Do you remember this book?
I do, vividly. It is both creepy and fascinating. Whenever thinking about backward design, I envision the image at the end of the book. The old lady filled up with all of the different creatures she swallowed. As nonsensical as it seems, this image–definitely not the storyline–represents the concept of backward design.
Perhaps a better comparison would be matryoshka dolls. Mmm… yes, visualize that. Much more pleasant! 🙂
So, what is backward design?
Sometimes referred to as backward mapping or backward planning, backward design is a framework for curriculum design. Essentially, it means you plan the curriculum with the end goals in mind. Or, to continue the earlier comparison, you start with the outermost matryoshka doll.

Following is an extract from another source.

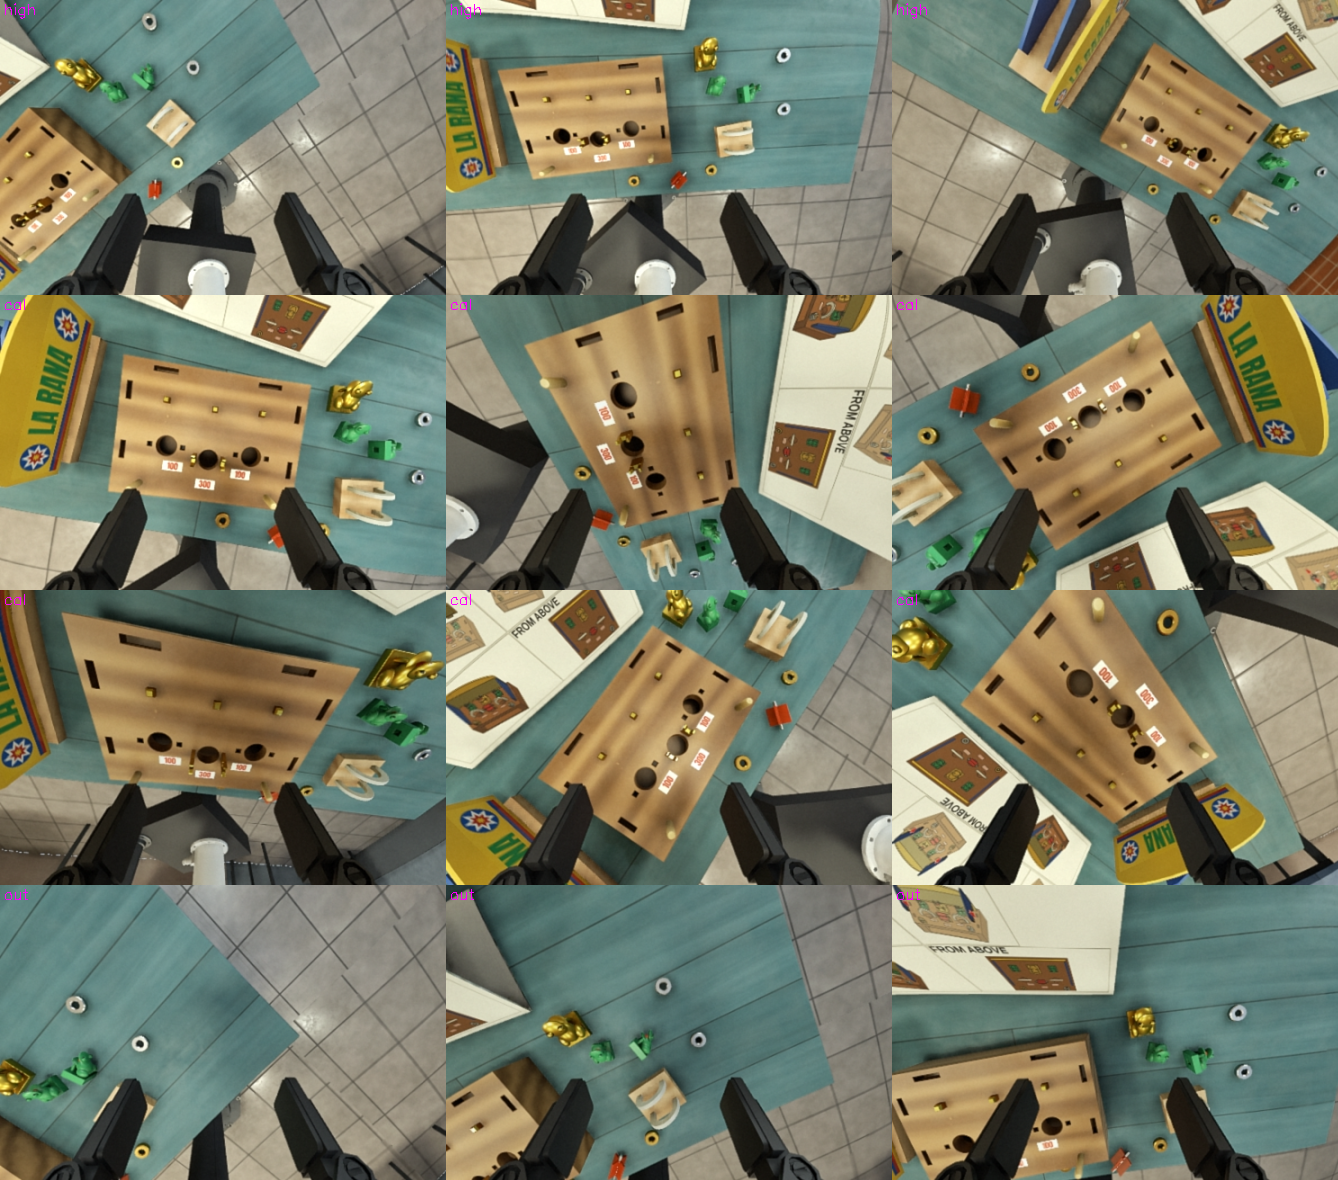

“To begin with the end in mind means to start with a clear understanding of your destination. It means to know where you are going so that you better understand where you are now so that the steps you take are always in the right directions.”
Stephen R. Covey, The Seven Habits of Highly Effective People
As Stephen Covey (1990) indicates, effective people utilize backward design in their own lives. They consider where they want to end up, and then they plan backwards from there. The same principle and logic applies when designing curriculum.
Rather than spending endless time each day setting up activity after activity, feeling like you can never get ahead, you can spend time before the school year begins to consider the ultimate destination for student learning. This time spent considering the end of year goals helps clarify your focus for each unit, and, in turn, each lesson and activity.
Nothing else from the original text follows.